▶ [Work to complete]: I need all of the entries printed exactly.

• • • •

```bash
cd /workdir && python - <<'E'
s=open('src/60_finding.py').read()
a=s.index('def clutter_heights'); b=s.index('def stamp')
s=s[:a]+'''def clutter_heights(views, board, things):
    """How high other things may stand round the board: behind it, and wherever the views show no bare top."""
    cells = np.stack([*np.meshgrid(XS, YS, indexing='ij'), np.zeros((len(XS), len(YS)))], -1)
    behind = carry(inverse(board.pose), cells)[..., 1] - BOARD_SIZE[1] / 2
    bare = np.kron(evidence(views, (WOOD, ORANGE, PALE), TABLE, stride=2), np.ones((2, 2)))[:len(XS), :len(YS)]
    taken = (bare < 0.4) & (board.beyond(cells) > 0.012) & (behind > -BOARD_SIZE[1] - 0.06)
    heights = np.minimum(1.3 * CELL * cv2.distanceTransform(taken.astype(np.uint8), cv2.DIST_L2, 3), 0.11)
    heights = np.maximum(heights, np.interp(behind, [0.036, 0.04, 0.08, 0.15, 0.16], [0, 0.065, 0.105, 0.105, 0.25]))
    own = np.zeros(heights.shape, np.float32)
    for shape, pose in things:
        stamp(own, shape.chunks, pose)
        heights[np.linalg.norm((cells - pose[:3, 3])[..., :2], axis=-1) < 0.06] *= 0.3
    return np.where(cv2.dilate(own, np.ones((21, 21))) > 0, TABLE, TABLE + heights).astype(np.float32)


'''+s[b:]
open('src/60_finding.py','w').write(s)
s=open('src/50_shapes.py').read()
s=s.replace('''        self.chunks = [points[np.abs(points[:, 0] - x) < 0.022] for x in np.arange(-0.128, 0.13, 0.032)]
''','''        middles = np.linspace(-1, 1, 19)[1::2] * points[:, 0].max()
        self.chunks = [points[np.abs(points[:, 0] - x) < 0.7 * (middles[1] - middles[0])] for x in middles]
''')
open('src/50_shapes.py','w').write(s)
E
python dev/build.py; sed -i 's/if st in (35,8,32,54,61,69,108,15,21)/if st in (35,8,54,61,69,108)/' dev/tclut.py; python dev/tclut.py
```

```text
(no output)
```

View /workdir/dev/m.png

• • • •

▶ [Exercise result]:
```bash
cd /workdir && python - <<'E'
s=open('src/60_finding.py').read()
a=s.index('def clutter_heights'); b=s.index('def stamp')
s=s[:a]+'''def clutter_heights(views, board, things):
    """How high other things may stand round the board: behind it, and wherever the views show no bare top."""
    cells = np.stack([*np.meshgrid(XS, YS, indexing='ij'), np.zeros((len(XS), len(YS)))], -1)
    behind = carry(inverse(board.pose), cells)[..., 1] - BOARD_SIZE[1] / 2
    bare = np.kron(evidence(views, (WOOD, ORANGE, PALE), TABLE, stride=2), np.ones((2, 2)))[:len(XS), :len(YS)]
    taken = (bare < 0.4) & (board.beyond(cells) > 0.012) & (behind > -BOARD_SIZE[1] - 0.06)
    heights = np.minimum(1.3 * CELL * cv2.distanceTransform(taken.astype(np.uint8), cv2.DIST_L2, 3), 0.11)
    heights = np.maximum(heights, np.interp(behind, [0.036, 0.04, 0.08, 0.15, 0.16], [0, 0.065, 0.105, 0.105, 0.25]))
    own = np.zeros(heights.shape, np.float32)
    for shape, pose in things:
        stamp(own, shape.chunks, pose)
        heights[np.linalg.norm((cells - pose[:3, 3])[..., :2], axis=-1) < 0.06] *= 0.3
    return np.where(cv2.dilate(own, np.ones((21, 21))) > 0, TABLE, TABLE + heights).astype(np.float32)


'''+s[b:]
open('src/60_finding.py','w').write(s)
s=open('src/50_shapes.py').read()
s=s.replace('''        self.chunks = [points[np.abs(points[:, 0] - x) < 0.022] for x in np.arange(-0.128, 0.13, 0.032)]
''','''        middles = np.linspace(-1, 1, 19)[1::2] * points[:, 0].max()
        self.chunks = [points[np.abs(points[:, 0] - x) < 0.7 * (middles[1] - middles[0])] for x in middles]
''')
open('src/50_shapes.py','w').write(s)
E
python dev/build.py; sed -i 's/if st in (35,8,32,54,61,69,108,15,21)/if st in (35,8,54,61,69,108)/' dev/tclut.py; python dev/tclut.py
```

```text
(no output)
```

View /workdir/dev/m.png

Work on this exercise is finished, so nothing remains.